A tasty swiss chard pesto or salsa with jalapenos, cilantro, lime and pepitas or toasted hulled pumpkin seeds!

Swiss chard is a green leaf vegetable that I enjoy but I feel that I do not use it nearly often enough so when I came across the idea of a swiss chard pesto on Bev Cooks , I was immediately intrigued and knew that I would have to try it. This pesto/salsa is pretty simple with a base of fresh swiss chard which is pureed with some garlic, jalapenos and pepitas (otherwise known as toasted hulled pumpkin seeds). I was thinking that this pesto is really more like a cross between a pesto and a salsa with its use jalapenos and I took that idea and ran with it a bit adding lime juice and plenty of cilantro. I have to say that this swill chard pesto/salsa is one of the best pestos that I have ever had and I found myself having to resist eating the whole batch by the spoonful before I got to use them in some tacos!

Swiss Chard Salsa

Swiss Chard Salsa

Prep Time: 10 minutes Total Time: 10 minutes Servings: 16(1 cup or 16 1 tablespoon servings)

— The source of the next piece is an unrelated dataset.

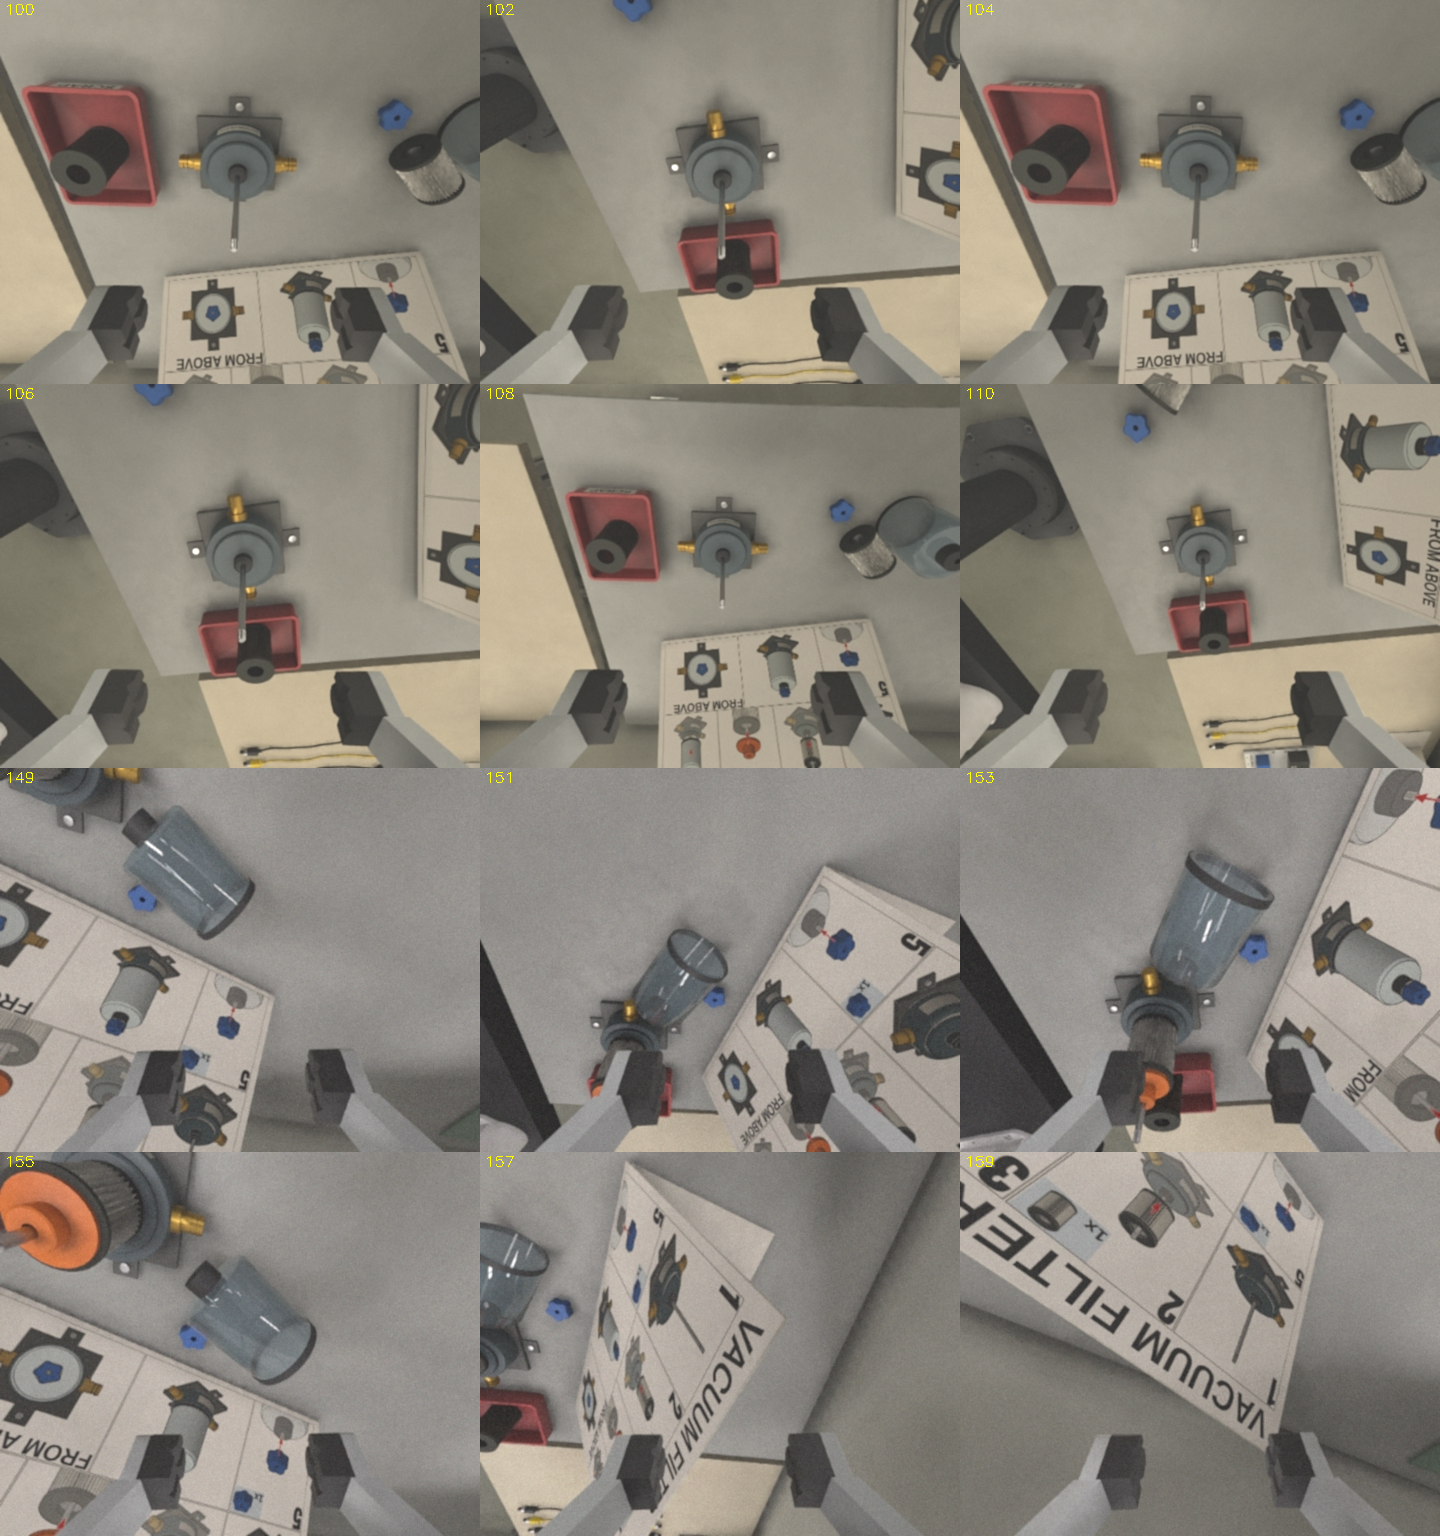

A tasty swiss chard salsa with jalapenos, cilantro, lime and pepitas!

ingredients
  • 1 bunch swiss chard, stems removed and coarsely chopped
  • 1/4 cup cilantro, coarsely chopped
  • 1 jalapeno, coarsely chopped
  • 2 cloves garlic
  • 1/4 cup pepitas, toasted
  • 1/2 cup olive oil
  • 1/2 lime, juice
  • salt and pepper to taste
directions
  1. Puree everything in a food processor.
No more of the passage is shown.